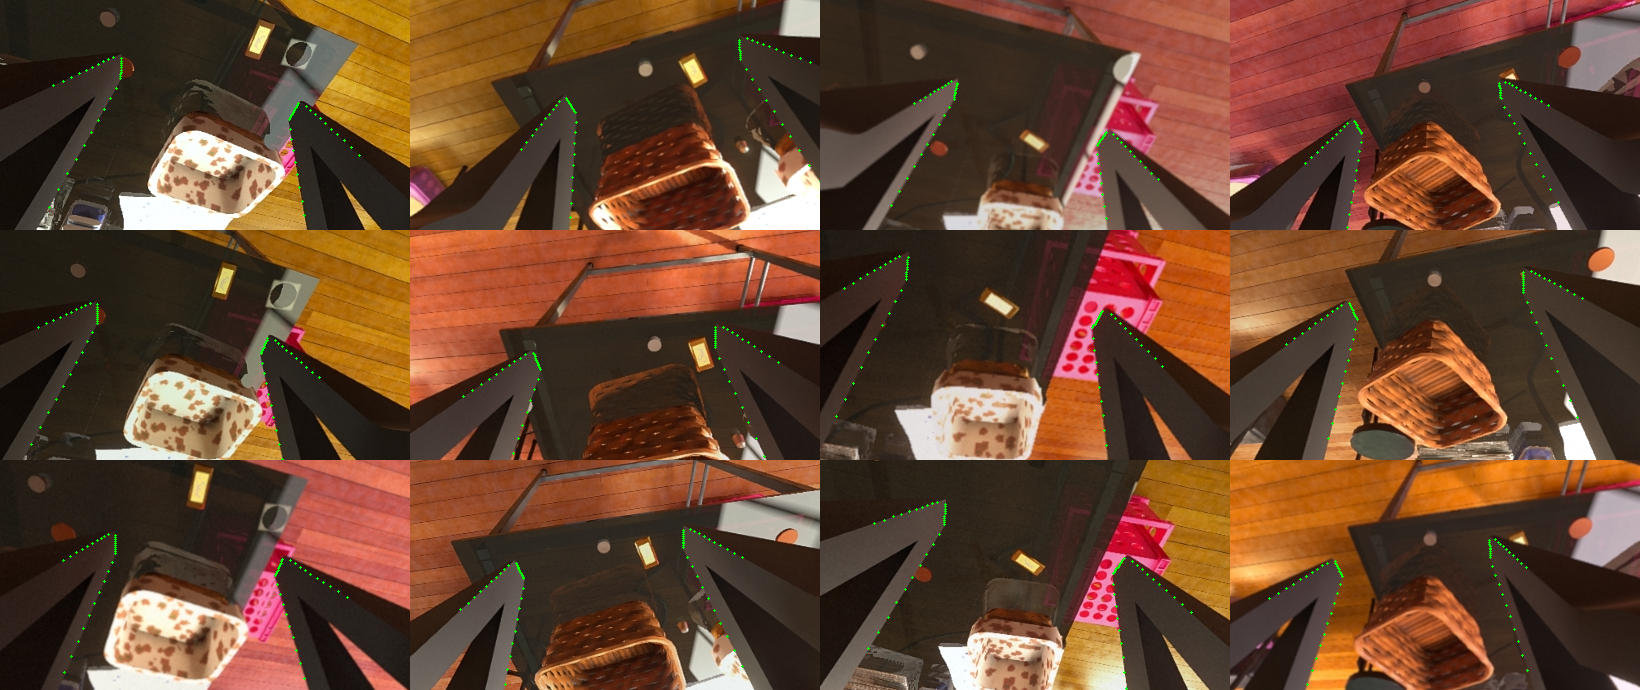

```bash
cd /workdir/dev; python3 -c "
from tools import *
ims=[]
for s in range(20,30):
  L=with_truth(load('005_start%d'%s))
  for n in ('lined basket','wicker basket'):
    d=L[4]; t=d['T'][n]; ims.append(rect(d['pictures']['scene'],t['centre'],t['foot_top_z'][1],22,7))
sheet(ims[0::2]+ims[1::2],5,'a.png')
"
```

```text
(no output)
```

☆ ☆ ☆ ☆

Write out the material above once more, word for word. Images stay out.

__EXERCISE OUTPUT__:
```bash
cd /workdir/dev; python3 -c "
from tools import *
ims=[]
for s in range(20,30):
  L=with_truth(load('005_start%d'%s))
  for n in ('lined basket','wicker basket'):
    d=L[4]; t=d['T'][n]; ims.append(rect(d['pictures']['scene'],t['centre'],t['foot_top_z'][1],22,7))
sheet(ims[0::2]+ims[1::2],5,'a.png')
"
```

```text
(no output)
```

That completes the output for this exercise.